Kemudian kudengar Tommy sudah lulus, dan saya bersyukur. Namun
kemudian tiba berita yang menyedihkan: Tommy mengidap kanker yang sudah
parah. Sebelum saya sempat mengunjunginya, dia yang lebih dulu menemui saya.
Saat dia melangkah masuk ke kantor saya, tubuhnya sudah menyusut,
dan rambutnya yang panjang sudah rontok karena pengobatan dengan
kemoterapi.Namun, matanya tetap bercahaya dan suaranya, untuk pertama
kalinya, terdengar tegas.
"Tommy ! Saya sering memikirkanmu. Katanya kamu sakit
keras?" tanyaku langsung.
"Oh ya, saya memang sakit keras. Saya menderita kanker. Waktu
saya hanya tinggal beberapa minggu lagi."
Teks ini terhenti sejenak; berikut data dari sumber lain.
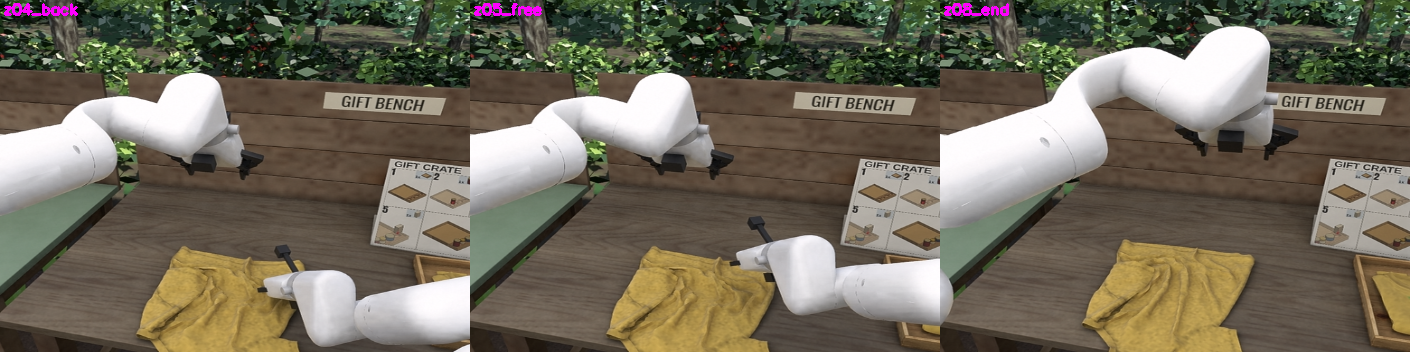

"Kamu mau membicarakan itu?"
"Boleh saja. Apa yang ingin Pastor ketahui?"
"Bagaimana rasanya baru berumur 24 tahun, tapi kematian sudah
menjelang?"
"Ini lebih baik ketimbang jadi lelaki berumur 50 tahun namun
mengira bahwa minum minuman keras, bermain perempuan, dan memburu harta
adalah hal-hal yang 'utama' dalam hidup ini."
Lalu dia mengatakan mengapa dia menemuiku. "Sesuatu yang Pastor
pernah katakan pada saya pada hari terakhir kuliah Pastor. Saya bertanya
waktu itu apakah saya akan pernah menemukan Tuhan, dan Pastor mengatakan
tidak. Jawaban yang sungguh mengejutkan saya. Lalu, Pastor mengatakan bahwa
Tuhanlah yang akan menemukan saya. Saya sering memikirkan kata-kata Bapak
itu, meskipun pencarian Tuhan yang saya lakukan pada masa itu tidaklah
sungguh-sungguh."
"Tetapi, ketika dokter mengeluarkan segumpal daging dari
pangkal paha saya",Tommy melanjutkan, "dan mengatakan bahwa
gumpalan itu ganas, saya pun mulai serius melacak Tuhan. Dan ketika tumor
ganas itu menyebar sampai ke organ-organ vital, saya benar-benar
menggedor-gedor pintu surga. Tapi tak terjadi apa pun.. Lalu, saya terbangun
di suatu hari, dan saya tidak lagi berusaha keras mencari-cari pesan itu.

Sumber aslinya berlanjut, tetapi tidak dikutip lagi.